HERAT, Afghanistan (Reuters) - She was 15 years old, heavily pregnant and had travelled eight days on the back of a donkey to reach hospital.
Suffering from seizures and high blood pressure, she died soon after at the Herat Maternity Hospital in western Afghanistan, one of the thousands of women who die in the country each year from causes linked to pregnancy and birth.
“She came at a late stage and we couldn’t help her,” said Somayeh, a midwife at the hospital and herself just 21. “She was already in a coma.”
Politicians, economists and activists from around the world met in Bonn this month to thrash out their vision for battered and impoverished Afghanistan. In addition to the insurgency and violence, it remains the most dangerous place in the world for a woman to have a baby, the latest World Health Organization data shows.
The figures are distressing, but still a marked improvement on the situation 10 years ago. The latest available WHO data, from 2008, shows the number of women who died giving birth had dipped to 1,400 per 100,000 live births from 1,800 in 2000.
The Ministry of Public Health says it has made maternal health a priority, supporting training schemes that have lifted the number of qualified midwives in the country to 3,000 from just 400, and expanding emergency delivery services.
“We have demonstrated that these strategies can work in Afghanistan. They can bring a change in the lives of women and families,” acting public health minister Suraya Dalil says. “The challenge is to sustain those achievements.”
Charities such as World Vision -- which trained Somayeh -- and Medecins Sans Frontieres (MSF) also have in-depth programs to help new mothers across Afghanistan.
But they worry that the planned drawdown of Western troops and funds -- all foreign combat soldiers will be gone by the end of 2014, and a large chunk of aid budgets is expected to go with them -- could jeopardise the modest gains of the last decade.
Without foreign cash to bolster scarce government funds, midwife training will almost certainly drop off, while aid groups may leave if they cannot operate in safety. MSF closed its Afghan operations in 2004 after five team members were killed, although the group has since returned.

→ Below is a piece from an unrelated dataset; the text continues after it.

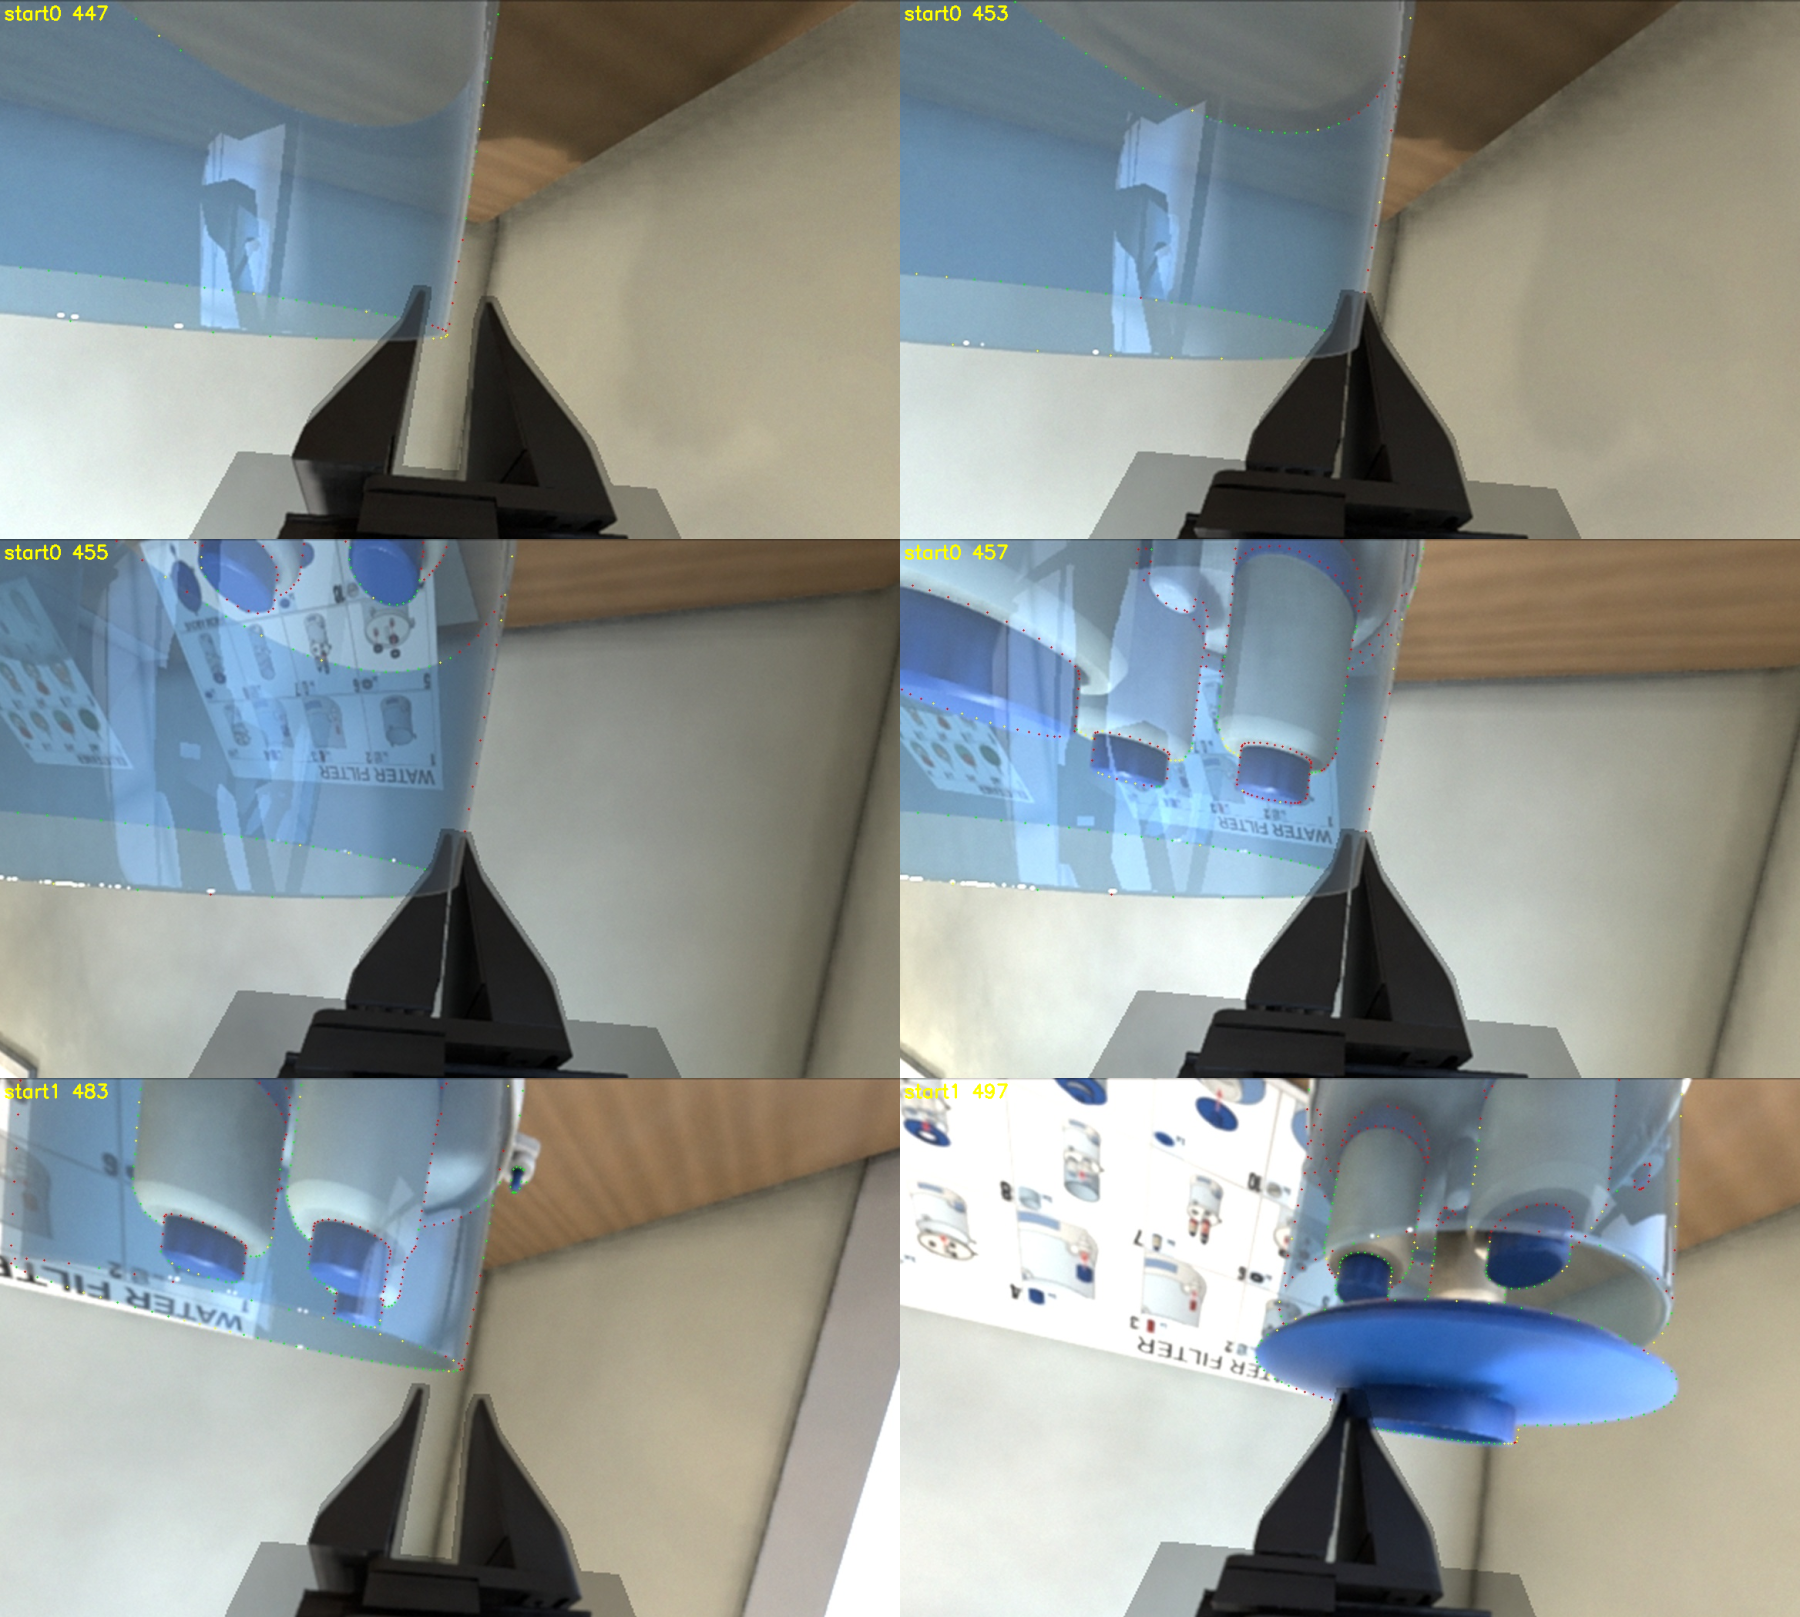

“The greatest risk at present is through aid levels dropping off precipitously,” says Sarah Pickworth, a public health specialist who has worked extensively in Afghanistan.
“Without sufficient funding, there is likely to be a significantly slower pace of change. This risks losing the momentum of the tremendous gains made.”
Faced with an appalling death toll among pregnant women and new mothers, communities in rural areas -- which have some of the highest mortality rates -- have mobilised to help women.
Herat’s Institute of Health Sciences (IHS) has trained 256 midwives in the past seven years through schemes largely supported by charities such as World Vision. Many of its students have been deliberately selected from remote villages.
But if Herat is hit by violence, the families are likely to take their daughters out of school and take them home to safety.
A deterioration in the security situation would likely hit pregnant women as well as midwife training.
Transporting women in labour from rural areas to clinics is already a tough proposition in a country where few can afford cars and roads are scarce and badly maintained. It will become still harder if gunmen have freer rein to target travellers.
The re-emergence in political life of groups like the Taliban, which banned education and the free movement of women, could also have a devastating effect on death rates.
Under their influence, a generation of potential female midwives and doctors has already been lost, midwife trainers say. This is particularly devastating in a country where male doctors treating women is still largely taboo.
But as big a problem for Afghanistan is money. The Afghan government is facing a $7 billion hole in its budget after 2014, which it will need to pay for security and other services. It is relying on foreign help to plug that gap.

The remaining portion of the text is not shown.